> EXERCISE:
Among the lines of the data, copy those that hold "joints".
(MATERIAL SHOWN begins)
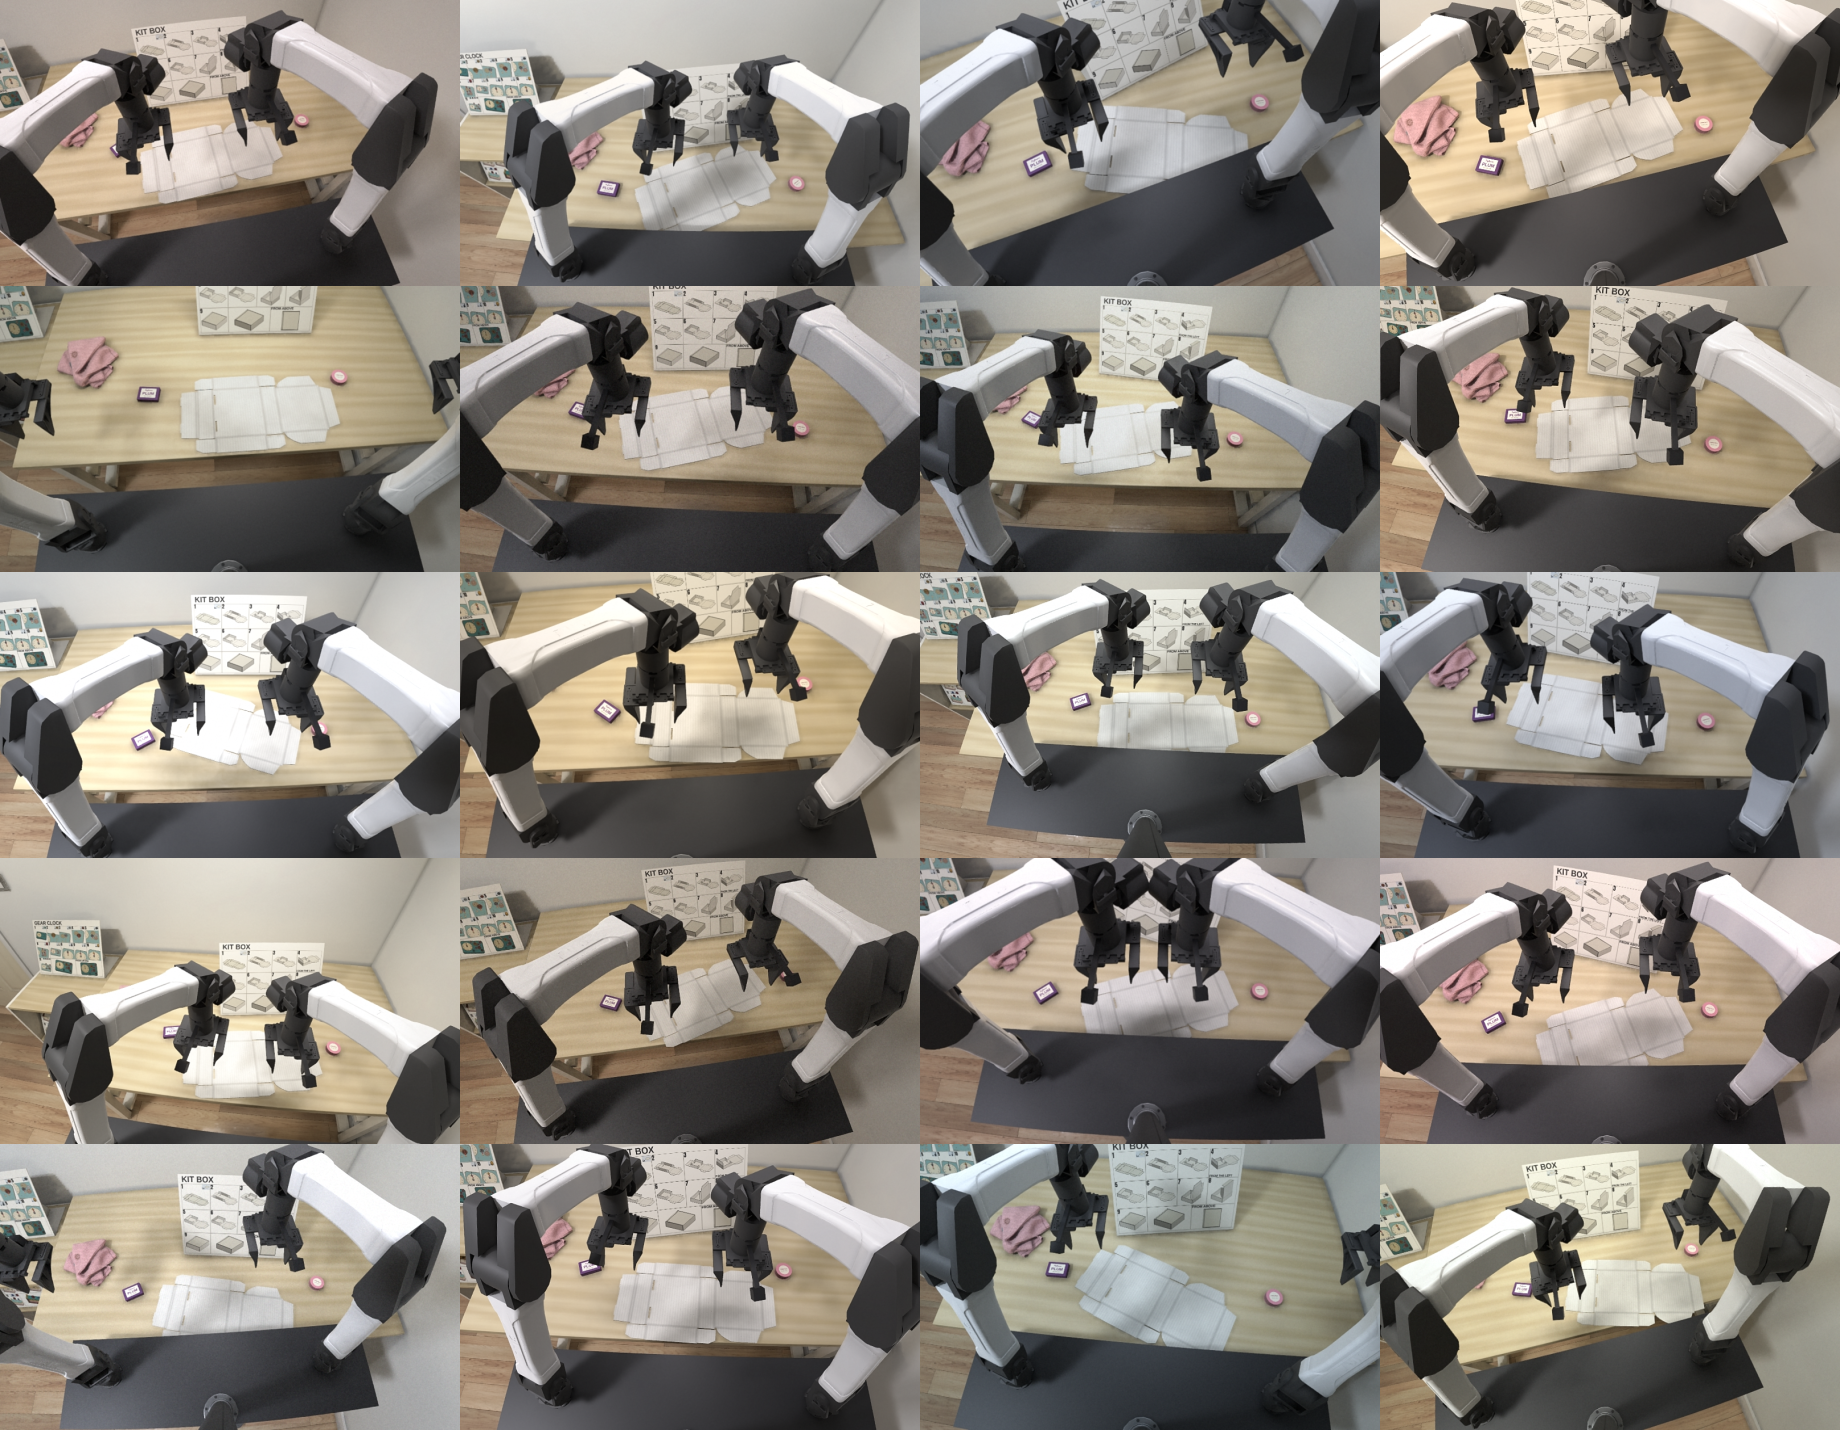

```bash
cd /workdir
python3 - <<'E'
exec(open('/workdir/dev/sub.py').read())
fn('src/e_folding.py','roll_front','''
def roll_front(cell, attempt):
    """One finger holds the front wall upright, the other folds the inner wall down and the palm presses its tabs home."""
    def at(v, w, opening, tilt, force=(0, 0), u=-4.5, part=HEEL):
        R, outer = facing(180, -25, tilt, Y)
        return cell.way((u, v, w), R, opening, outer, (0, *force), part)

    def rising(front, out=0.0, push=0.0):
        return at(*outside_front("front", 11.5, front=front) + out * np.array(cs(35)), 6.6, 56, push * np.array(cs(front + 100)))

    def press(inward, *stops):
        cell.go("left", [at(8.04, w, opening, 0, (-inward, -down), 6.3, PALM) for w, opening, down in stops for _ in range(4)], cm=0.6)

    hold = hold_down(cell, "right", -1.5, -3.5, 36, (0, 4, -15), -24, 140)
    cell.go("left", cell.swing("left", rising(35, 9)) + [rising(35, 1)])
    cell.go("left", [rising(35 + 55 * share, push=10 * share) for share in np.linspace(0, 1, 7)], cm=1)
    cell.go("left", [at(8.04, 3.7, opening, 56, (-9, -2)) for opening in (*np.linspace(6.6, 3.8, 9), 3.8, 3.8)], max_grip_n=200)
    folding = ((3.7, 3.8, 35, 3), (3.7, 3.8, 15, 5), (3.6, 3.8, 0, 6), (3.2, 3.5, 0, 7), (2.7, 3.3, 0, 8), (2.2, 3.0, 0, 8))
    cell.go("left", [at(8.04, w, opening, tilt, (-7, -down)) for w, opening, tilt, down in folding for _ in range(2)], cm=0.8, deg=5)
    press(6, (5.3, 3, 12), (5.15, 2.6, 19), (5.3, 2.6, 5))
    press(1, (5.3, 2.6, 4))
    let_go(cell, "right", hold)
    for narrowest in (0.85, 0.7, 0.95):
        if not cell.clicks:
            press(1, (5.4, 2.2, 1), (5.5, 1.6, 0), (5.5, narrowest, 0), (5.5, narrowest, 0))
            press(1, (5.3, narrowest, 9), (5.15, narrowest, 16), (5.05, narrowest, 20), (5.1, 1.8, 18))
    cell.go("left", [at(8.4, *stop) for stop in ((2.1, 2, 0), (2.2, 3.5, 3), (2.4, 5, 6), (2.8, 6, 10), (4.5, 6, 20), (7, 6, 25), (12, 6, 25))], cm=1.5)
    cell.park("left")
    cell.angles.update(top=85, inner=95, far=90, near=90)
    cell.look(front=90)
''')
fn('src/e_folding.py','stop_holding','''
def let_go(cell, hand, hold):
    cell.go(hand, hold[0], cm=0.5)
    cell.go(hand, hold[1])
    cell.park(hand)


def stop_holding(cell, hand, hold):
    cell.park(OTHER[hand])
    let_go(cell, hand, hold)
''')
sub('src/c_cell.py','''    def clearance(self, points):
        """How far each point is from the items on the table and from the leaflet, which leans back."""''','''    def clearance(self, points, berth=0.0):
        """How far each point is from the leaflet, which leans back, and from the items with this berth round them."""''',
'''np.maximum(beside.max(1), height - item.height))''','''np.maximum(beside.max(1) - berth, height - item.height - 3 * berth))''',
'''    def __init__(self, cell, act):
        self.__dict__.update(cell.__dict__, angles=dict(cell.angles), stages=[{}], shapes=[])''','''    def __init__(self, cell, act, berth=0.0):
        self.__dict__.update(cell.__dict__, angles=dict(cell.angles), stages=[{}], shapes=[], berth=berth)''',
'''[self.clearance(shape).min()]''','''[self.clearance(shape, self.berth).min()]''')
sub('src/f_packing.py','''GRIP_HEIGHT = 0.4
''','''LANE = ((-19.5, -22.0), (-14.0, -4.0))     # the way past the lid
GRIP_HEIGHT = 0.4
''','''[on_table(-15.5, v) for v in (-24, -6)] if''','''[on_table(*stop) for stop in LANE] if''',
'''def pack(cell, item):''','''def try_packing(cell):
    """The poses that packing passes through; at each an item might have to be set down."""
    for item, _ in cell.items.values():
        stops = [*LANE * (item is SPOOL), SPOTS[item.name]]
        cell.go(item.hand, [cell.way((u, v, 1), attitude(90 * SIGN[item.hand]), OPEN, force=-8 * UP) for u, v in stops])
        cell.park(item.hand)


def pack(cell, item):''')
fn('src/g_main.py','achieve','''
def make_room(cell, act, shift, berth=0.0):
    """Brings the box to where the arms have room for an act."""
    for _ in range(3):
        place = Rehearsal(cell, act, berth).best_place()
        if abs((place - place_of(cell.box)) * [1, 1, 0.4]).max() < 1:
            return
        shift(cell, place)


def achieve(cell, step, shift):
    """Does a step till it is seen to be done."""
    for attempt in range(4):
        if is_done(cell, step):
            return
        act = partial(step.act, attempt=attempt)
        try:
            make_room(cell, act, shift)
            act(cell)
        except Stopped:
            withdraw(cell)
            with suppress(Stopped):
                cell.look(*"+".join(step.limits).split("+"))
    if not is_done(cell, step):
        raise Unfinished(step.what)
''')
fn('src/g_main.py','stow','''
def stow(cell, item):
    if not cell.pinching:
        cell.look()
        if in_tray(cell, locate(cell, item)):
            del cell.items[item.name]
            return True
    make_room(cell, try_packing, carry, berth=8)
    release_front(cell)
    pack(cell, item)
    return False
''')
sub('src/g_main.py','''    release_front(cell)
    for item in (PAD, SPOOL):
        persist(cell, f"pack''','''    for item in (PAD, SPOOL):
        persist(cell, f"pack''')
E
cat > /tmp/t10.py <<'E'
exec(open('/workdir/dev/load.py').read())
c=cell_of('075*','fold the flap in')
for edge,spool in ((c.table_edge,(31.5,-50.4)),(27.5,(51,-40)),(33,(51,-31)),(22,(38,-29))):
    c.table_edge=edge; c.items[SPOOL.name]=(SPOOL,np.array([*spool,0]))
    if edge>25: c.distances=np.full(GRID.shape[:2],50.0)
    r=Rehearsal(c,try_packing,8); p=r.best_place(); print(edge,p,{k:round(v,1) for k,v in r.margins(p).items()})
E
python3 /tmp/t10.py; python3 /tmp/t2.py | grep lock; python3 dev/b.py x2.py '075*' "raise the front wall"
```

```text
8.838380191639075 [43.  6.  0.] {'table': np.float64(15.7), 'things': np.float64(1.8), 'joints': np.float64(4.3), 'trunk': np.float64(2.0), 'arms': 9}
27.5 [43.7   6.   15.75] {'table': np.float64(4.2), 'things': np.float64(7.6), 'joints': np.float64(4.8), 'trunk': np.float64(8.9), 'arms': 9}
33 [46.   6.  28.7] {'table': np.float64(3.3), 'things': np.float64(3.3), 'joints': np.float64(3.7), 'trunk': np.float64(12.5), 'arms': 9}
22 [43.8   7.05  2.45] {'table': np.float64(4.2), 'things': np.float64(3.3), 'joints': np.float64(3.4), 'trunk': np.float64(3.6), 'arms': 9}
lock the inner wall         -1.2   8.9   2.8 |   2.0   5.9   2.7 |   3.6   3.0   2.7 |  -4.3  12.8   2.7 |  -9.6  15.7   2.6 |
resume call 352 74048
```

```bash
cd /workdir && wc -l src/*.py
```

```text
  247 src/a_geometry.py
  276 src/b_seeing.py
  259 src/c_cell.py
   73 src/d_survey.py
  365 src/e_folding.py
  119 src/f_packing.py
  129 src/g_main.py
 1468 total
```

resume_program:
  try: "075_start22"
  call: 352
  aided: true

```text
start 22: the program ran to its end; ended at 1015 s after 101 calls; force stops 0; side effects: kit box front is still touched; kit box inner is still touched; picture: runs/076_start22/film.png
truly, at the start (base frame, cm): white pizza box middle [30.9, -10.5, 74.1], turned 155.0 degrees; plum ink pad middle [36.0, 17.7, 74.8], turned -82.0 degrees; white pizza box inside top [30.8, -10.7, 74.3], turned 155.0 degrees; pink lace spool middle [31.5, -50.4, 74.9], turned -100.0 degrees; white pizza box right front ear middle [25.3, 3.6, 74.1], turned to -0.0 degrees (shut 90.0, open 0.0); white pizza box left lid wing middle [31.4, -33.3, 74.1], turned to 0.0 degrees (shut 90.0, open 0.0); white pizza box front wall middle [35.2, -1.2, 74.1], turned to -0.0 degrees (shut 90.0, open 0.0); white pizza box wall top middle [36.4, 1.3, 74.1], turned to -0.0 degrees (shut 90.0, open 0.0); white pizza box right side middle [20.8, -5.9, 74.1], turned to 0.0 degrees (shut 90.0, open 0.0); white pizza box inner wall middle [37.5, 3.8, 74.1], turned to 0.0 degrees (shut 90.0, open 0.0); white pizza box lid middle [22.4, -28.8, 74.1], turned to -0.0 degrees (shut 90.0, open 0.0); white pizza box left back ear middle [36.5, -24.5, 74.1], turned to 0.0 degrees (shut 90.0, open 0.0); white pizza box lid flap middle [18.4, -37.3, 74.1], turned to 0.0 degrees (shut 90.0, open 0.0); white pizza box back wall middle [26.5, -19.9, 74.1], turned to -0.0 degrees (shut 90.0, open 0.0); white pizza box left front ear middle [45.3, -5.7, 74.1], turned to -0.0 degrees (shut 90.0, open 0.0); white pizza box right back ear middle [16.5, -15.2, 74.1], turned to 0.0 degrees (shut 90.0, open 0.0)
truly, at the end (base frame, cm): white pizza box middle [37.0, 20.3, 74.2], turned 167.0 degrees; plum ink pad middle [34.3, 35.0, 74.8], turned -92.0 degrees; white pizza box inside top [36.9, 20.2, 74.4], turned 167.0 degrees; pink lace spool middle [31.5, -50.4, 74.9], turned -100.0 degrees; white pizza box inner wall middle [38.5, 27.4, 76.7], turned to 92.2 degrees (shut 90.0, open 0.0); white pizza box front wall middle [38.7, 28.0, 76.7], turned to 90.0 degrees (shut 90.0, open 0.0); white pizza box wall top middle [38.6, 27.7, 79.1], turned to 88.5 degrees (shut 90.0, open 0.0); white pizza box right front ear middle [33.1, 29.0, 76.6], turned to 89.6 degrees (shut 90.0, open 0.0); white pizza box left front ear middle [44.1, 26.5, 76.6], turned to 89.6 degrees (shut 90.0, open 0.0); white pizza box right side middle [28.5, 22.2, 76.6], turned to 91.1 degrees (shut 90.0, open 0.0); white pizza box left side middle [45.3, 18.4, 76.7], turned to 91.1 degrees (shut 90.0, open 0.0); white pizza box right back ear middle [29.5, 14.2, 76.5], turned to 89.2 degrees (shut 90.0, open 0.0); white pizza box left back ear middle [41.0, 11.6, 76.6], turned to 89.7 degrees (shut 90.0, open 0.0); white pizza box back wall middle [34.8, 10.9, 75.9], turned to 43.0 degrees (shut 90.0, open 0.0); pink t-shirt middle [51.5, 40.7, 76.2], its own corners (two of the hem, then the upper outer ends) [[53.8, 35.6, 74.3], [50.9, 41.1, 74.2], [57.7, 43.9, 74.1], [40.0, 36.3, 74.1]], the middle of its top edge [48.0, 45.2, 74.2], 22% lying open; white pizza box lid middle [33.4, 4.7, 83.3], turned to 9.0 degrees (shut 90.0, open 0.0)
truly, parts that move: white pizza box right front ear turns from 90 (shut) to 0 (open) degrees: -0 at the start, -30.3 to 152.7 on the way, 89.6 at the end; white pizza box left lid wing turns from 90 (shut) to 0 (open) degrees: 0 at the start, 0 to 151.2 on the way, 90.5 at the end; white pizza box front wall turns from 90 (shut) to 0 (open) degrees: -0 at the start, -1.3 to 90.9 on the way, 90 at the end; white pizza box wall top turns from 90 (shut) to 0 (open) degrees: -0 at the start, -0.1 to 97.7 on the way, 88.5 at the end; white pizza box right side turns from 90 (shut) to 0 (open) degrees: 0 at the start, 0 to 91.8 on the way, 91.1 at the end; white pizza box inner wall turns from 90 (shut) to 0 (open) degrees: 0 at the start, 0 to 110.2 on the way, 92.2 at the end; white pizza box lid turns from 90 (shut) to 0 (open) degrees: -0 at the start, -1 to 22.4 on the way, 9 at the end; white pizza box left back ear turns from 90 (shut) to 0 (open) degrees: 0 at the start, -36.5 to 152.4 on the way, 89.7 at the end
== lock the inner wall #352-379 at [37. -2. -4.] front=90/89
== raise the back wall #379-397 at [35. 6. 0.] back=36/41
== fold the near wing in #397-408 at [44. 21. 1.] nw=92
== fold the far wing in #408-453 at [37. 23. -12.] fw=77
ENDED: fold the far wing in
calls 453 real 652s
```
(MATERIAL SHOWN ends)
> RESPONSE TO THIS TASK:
8.838380191639075 [43.  6.  0.] {'table': np.float64(15.7), 'things': np.float64(1.8), 'joints': np.float64(4.3), 'trunk': np.float64(2.0), 'arms': 9}
27.5 [43.7   6.   15.75] {'table': np.float64(4.2), 'things': np.float64(7.6), 'joints': np.float64(4.8), 'trunk': np.float64(8.9), 'arms': 9}
33 [46.   6.  28.7] {'table': np.float64(3.3), 'things': np.float64(3.3), 'joints': np.float64(3.7), 'trunk': np.float64(12.5), 'arms': 9}
22 [43.8   7.05  2.45] {'table': np.float64(4.2), 'things': np.float64(3.3), 'joints': np.float64(3.4), 'trunk': np.float64(3.6), 'arms': 9}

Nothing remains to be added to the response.